Сейчас он не похож на себя. Не похож на наглого, самовлюблённого, самодовольного, эгоистичного засранца, кем он является в реальной жизни. Сейчас же… он выглядит израненным. Но я тороплюсь напомнить себе, что он не заслуживает жалости: сам напился, сам будет страдать. А потому ослабляю покуда возможно хватку его рук и отползаю назад. Но всё же придерживаю и опускаю его голову аккуратно на пол. Боюсь, что новый удар окончательно разбудит его, а общаться с ним это последнее, что я собираюсь делать.
Заношу покупки и выключаю свет в коридоре. Плакали мои планы… и сон. Ни за что не смогу уснуть, зная, что Хмурских находится со мной в одной квартире!
Включаю негромко телевизор, ем подтаявшее мороженое и пишу Лере: “Дело сделано.”
“Спасибо! Я твоя должница!”
Я ничего не отвечаю. Именно этим я сейчас и занимаюсь – отдаю ей все долги разом. Не будь Андрей отцом Лерки, в аналогичной ситуации остался бы спать на коврике в подъезде. Хотя… не будь он её отцом, никогда бы не оказался под дверью моего, пусть и временного, жилища.
В конце фильма, который толком и не смотрела, ведь мой мозг усиленно размышлял, как меня угораздило подружиться с дочерью единственного человека, которого я бы хотела стереть с лица земли, я выхожу в тёмный коридор и прислушиваюсь к тихому сопению. Не хотелось бы, чтобы Андрей двинул кони на полу квартиры собственной дочери и при мне, несмотря на все мои мечты на протяжении этого года с небольшим.

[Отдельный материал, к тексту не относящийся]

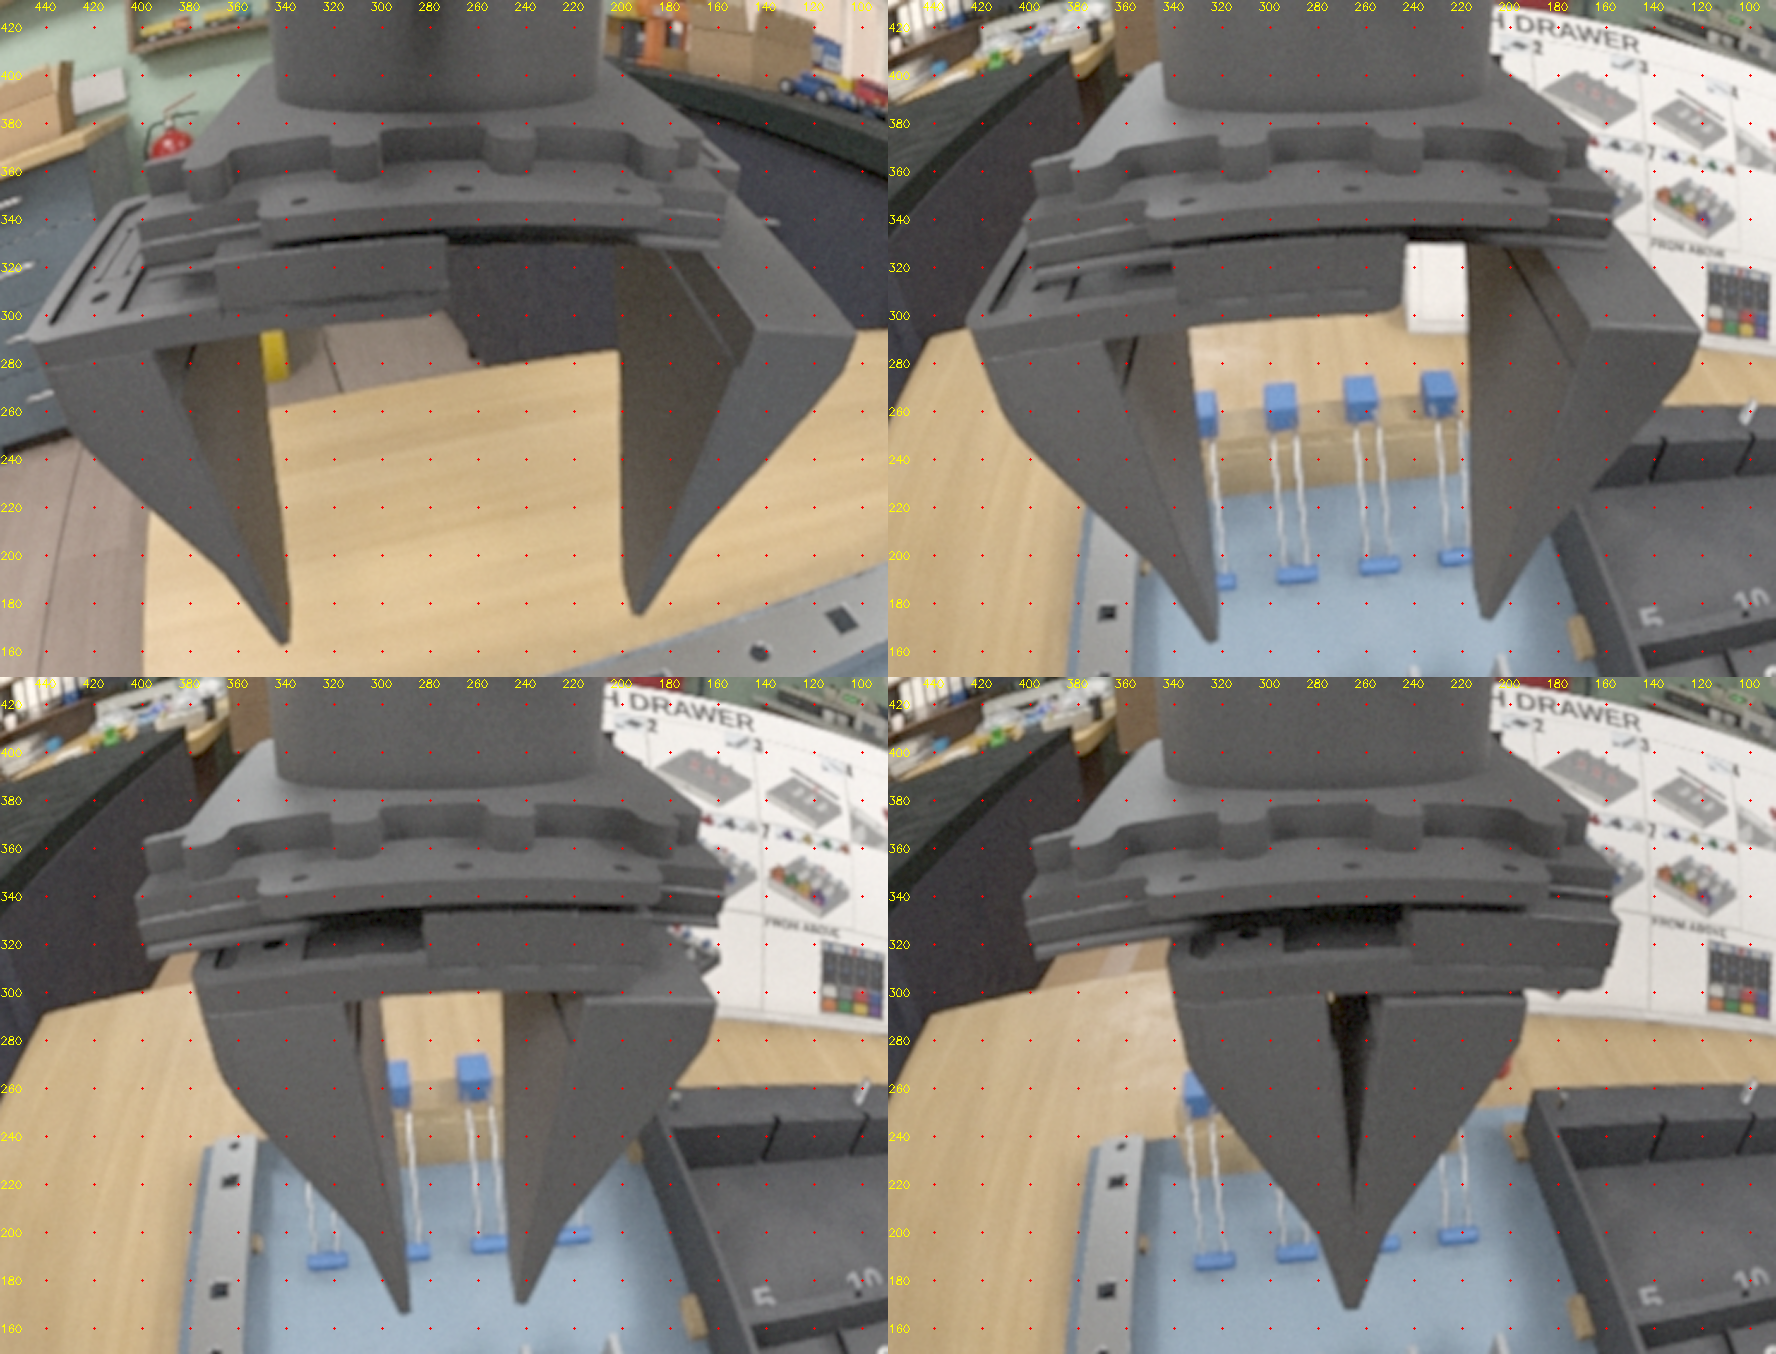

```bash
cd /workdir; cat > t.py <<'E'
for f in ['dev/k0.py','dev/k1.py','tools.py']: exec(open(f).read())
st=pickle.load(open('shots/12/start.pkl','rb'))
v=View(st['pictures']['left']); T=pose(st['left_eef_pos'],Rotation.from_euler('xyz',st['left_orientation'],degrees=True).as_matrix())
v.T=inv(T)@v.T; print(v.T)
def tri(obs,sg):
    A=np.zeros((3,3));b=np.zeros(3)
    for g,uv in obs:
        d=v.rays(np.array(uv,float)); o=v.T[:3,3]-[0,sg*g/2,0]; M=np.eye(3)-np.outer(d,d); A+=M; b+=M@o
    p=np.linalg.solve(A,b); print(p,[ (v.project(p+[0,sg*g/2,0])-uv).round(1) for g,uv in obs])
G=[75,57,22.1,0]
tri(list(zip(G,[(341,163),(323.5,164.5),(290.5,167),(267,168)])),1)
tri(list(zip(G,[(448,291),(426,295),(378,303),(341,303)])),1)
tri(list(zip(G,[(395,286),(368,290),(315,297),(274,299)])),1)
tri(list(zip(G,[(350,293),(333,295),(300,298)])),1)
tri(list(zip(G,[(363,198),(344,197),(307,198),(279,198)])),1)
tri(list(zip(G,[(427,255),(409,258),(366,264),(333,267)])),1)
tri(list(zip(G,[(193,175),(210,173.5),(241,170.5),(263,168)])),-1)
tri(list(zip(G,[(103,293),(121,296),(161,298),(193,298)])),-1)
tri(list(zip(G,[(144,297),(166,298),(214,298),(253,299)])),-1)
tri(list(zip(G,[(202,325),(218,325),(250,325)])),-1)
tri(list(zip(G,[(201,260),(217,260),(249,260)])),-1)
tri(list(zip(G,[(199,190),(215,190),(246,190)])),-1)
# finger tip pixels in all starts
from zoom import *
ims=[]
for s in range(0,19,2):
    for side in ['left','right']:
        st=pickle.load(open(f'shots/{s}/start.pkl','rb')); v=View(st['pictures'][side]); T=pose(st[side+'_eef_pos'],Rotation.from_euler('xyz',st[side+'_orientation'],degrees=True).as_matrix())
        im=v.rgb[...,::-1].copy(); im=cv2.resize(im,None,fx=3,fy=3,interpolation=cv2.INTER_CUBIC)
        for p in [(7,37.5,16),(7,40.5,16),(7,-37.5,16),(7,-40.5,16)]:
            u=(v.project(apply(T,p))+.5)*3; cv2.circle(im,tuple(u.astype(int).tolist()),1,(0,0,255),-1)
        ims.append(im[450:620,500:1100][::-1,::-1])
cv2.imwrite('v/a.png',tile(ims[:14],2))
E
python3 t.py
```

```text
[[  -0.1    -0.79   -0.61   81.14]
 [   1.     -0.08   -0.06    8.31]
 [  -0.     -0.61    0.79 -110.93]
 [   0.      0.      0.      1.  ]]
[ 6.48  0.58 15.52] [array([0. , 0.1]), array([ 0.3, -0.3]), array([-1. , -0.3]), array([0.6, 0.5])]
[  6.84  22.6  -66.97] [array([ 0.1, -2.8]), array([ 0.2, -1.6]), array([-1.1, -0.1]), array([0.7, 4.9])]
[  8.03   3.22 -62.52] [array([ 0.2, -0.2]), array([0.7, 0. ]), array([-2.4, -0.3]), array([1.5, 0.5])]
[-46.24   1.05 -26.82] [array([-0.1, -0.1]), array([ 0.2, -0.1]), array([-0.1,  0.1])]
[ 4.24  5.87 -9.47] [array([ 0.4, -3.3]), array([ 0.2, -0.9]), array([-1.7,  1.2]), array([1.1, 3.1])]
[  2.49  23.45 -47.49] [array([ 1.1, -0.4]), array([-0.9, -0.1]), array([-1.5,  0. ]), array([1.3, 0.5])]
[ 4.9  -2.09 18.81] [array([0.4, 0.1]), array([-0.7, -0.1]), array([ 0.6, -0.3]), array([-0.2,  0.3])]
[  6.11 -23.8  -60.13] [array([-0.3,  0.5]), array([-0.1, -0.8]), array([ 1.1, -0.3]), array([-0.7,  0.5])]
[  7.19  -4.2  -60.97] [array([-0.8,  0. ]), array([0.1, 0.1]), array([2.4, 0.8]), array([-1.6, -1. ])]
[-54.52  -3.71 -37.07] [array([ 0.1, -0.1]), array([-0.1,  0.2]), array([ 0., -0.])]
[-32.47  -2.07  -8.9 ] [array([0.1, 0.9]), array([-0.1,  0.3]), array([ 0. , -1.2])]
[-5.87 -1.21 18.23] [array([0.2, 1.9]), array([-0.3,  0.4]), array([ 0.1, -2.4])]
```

Мужчина лежит, сжавшись в клубок, и я вздыхаю, крепко зажмуриваясь на мгновение. А потом иду в спальню хозяйки, резко срываю с кровати плед, подхватываю подушку и возвращаюсь в коридор.
Накинув плед сверху на пьяное тело Андрея, я тихо опускаюсь на колени, чтобы подсунуть под голову подушку. Легко желать смерти тому, с кем рассчитываешь никогда больше не встречаться. Но совсем другое – желать её тому, кто находится рядом и в какой-то степени зависит от тебя. А сейчас Хмурских беспомощен, словно ребёнок, и я не хочу быть ответственной за сохранность его жизни и здоровья.
С трудом отрываю от пола каменную башку этого бесчувственного чурбана, подпихиваю свободной рукой край подушки и решаю, что этого достаточно, чтобы успокоить свою совесть. Опускаю голову на подушку и вытягиваю руку, скользя пальцами по коротким растрёпанным волосам. Хмурских тяжело вздыхает, поворачивается на бок и хватает меня за руку.